El día que me recibí, de la familia sólo fueron Giovanni y Amalia y llegaron media hora tarde. El título decía, en letras góticas, «Bachiller Técnico Mecánico». Significaba mi salida al mundo libre. Pero mi futuro ya estaba determinado por Giovanni, con el común beneplácito de mi papá y mi mamá: sería ingeniero civil. Entré de inmediato a la Universidad Tecnológica, con horario nocturno, para gente que trabajaba además de estudiar, porque eso, según Giovanni, que ya no quiso pagar mis estudios, «fortalecería mi carácter». No fue así. Todo fue un desastre desde el principio. Durante el día trabajaba en una fábrica de pistones llamada Buxton Mahle como dibujante proyectista. Tras mi jornada de ocho horas prolongada por dos largos trayectos de autobús, llegaba a la Tecnológica a tratar de entender álgebra. Tampoco entendía computación y si no la aprobaba, no podía seguir. El lenguaje de programación de aquella época, el Fortran IV, a su vez no me entendía a mí. Las tarjetas que yo perforaba jamás llegaban a destino. A mediados de 1971, después de un año y medio así, renuncié a todo. Dije adiós a Carnevalli, mi jefe de Buxton, y a Grant, mi profesor de computación, que debió de alegrarse de verme partir.
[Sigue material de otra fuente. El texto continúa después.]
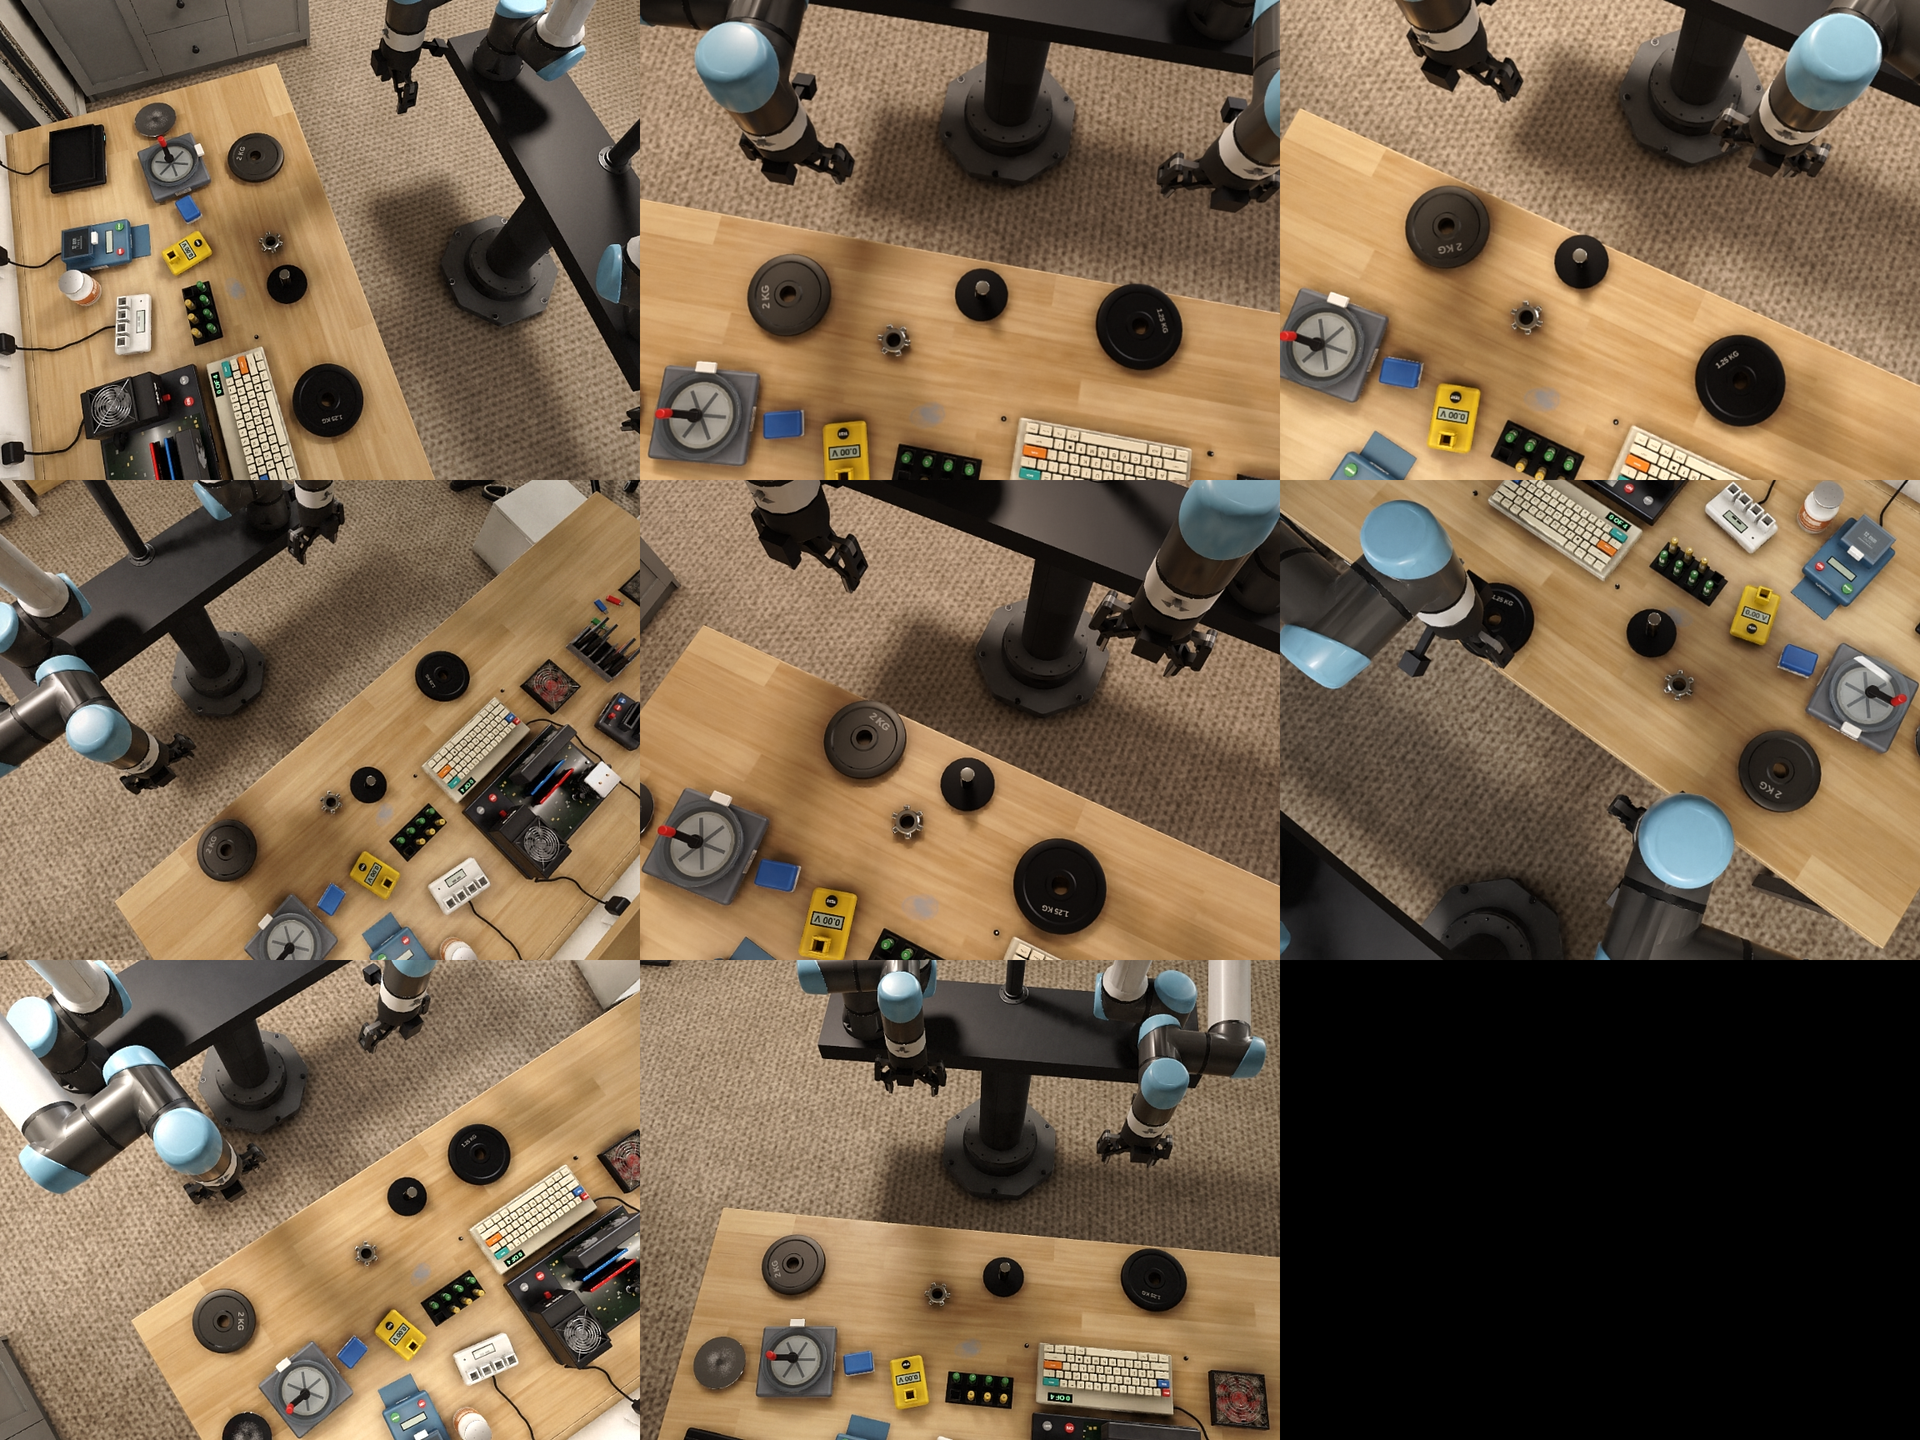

Giovanni dejó de hablarme porque no había asumido su legado. Mis padres no entendían mi falta de perseverancia. Fui con Genarino a la Universidad de Buenos Aires a ver qué podíamos estudiar. Indeciso como yo entre tantas carreras, Genarino preguntó dónde había más mujeres. Él dejó psicología en el segundo semestre, pero yo seguí adelante. Mi papá consideró que yo me dedicaba «al estudio de los chiflados». El pronóstico fue claro: «Te vas a morir de hambre».